La satisfacción del segundo requisito, si se da, se hallaría en otra parte: ¿las medidas que se proponen sirven efectivamente y de modo significativo para alcanzar el fin proclamado? Por de pronto asignar la vigilancia de algo más de 1.550 presos dispersos en casi 40 prisiones por todo el territorio nacional a dos jueces con sede en Madrid no parece que sea muy racional si de vigilancia judicial se trata. Esa sería una medida racional si y sólo si se concentraran esos presos en prisiones situadas en el entorno de la capital, porque sólo así la vigilancia judicial sería inmediata y por ello podría ser efectiva.
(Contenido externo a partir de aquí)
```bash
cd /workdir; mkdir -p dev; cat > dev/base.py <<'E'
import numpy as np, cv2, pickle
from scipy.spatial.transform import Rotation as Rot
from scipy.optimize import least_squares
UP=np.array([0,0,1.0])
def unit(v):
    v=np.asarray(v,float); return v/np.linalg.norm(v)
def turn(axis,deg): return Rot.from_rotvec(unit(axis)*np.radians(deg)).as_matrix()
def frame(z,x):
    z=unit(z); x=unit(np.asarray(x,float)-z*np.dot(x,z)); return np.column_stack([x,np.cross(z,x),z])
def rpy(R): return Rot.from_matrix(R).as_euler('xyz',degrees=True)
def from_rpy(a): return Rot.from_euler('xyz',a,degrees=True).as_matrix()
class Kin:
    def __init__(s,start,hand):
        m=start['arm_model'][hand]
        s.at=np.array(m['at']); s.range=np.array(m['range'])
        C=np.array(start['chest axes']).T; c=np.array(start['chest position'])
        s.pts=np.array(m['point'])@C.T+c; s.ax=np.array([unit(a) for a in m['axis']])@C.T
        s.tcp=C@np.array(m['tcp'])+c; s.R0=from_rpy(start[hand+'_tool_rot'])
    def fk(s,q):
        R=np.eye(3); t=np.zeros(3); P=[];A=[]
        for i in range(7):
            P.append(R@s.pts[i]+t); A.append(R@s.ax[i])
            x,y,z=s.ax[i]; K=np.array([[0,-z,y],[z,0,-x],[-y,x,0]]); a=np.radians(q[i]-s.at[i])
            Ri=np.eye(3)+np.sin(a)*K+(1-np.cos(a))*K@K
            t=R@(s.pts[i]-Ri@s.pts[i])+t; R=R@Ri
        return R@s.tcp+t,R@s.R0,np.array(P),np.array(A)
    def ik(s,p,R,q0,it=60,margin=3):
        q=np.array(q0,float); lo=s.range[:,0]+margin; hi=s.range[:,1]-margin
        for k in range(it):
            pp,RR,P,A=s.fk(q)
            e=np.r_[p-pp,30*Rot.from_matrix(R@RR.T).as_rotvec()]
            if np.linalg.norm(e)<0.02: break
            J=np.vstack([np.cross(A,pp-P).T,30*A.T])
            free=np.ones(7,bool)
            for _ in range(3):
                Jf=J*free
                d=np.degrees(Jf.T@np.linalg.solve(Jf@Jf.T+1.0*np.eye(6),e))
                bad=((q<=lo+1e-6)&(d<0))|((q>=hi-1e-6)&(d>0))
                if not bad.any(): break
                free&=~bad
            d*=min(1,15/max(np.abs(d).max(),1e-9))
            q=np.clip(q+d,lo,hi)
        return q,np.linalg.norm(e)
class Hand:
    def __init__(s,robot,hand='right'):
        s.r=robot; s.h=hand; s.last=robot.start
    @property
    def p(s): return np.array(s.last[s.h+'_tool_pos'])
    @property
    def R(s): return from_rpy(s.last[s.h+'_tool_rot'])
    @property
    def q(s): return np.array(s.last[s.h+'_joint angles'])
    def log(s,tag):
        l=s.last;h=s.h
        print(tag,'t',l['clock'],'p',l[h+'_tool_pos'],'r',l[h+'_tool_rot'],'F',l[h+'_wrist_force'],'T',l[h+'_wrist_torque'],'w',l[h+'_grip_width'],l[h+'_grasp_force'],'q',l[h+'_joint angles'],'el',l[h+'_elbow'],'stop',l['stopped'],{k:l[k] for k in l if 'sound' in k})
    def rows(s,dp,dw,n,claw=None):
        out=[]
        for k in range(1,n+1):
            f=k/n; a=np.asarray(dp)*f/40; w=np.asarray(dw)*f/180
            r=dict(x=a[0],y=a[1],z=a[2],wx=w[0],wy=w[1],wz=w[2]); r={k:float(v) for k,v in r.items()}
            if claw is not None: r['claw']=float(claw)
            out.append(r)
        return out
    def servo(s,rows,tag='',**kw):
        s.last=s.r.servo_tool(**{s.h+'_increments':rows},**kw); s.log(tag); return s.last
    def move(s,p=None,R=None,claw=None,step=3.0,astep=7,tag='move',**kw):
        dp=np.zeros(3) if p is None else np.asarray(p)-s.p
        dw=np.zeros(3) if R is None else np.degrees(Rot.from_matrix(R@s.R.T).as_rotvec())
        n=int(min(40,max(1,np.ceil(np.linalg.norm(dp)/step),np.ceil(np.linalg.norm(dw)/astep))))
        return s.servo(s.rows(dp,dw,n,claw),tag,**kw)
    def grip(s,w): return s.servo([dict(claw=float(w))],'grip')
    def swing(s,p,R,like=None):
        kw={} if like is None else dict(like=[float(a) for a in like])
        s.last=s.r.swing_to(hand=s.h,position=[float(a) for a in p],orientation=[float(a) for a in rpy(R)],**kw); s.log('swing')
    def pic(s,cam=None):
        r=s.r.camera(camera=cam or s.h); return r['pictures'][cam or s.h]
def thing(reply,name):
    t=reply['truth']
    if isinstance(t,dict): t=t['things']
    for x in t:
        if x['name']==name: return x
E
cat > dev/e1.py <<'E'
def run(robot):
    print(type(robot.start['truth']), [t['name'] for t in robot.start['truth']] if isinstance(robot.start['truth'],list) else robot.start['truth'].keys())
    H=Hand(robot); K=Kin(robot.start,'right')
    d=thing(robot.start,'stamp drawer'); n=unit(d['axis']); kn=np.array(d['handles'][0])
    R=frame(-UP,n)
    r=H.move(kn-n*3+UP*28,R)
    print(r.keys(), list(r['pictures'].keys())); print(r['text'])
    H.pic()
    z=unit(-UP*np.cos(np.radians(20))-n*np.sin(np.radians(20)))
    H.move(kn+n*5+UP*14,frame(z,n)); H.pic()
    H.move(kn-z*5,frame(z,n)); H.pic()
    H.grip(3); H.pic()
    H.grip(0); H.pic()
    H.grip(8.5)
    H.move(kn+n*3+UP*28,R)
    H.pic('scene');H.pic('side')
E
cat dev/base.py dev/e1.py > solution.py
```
Claro que eso supone poner fin a la política de dispersión de presos que tanto daño ha hecho a ETA y que tanto han combatido la banda y sus satélites. ¿Es eso eficaz para propiciar la disgregación del colectivo de presos, hoy una de las cartas principales de ETA? Que el amado lector conteste.

Por lo que toca al aumento de las penas y la obstaculización de la progresión me van a permitir los lectores que prescinda de argumentos constitucionales. Simplemente piense el lector si el aumento de las penas efectivas va a tener algún efecto disuasivo mensurable cuando no es aplicable a los actuales presos y su eventual eficacia no sería perceptible hasta dentro de 30 años, máxime cuando tiene como necesario efecto de retorno hacer más difícil la deserción del colectivo etarra al dificultar la reinserción.

Como se ve ambos requisitos se satisfacen. Se podría pensar, no obstante, que nos encontramos ante una manifestación patológica del pensamiento mágico: a los terroristas no se les combate con policías que los detengan (a los que se paga mal, y si son guardias civiles con miseria) y los pongan fuera de la circulación, se les combate escribiendo en un periódico: el BOE. Empero no creo que nuestros gobernantes sean colectivamente tan tontos, entre otras cosas porque su política de seguridad ha consistido en que hoy haya menos policías y guardias civiles que en 1996 y sus sueldos sean, comparativamente, más bajos, cosa que quienes han tenido que lidiar con los problemas de seguridad saben muy bien (¿cómo se organiza una policía de proximidad sin guardias?).

La conclusión cae por su propio peso: estamos ante una maniobra política cuyo propósito es evitar la erosión de los apoyos electorales de la actual mayoría agitando señuelos ante los electores. Es decir, estamos ante un caso de demagogia de libro. Por eso no es de extrañar la palpable incomodidad de destacados militantes del PP (o los clamorosos silencios de algún que otro delfín) con una conducta que ni comprenden ni comparten. Seamos serios, con D. Manuel en las riendas esto no hubiere pasado: el catedrático sabe muy bien que el conservadurismo liberal y la demagogia no se llevan bien. Lo que uno no acaba de entender es qué pito toca en esta orquesta la actual dirección socialista. Al parecer en esta historia los únicos con una posición coherente son los señores de IU. Laus Deo.

Manuel Martínez Sospedra es profesor de Derecho de la Universidad Cardenal Herrera-CEU.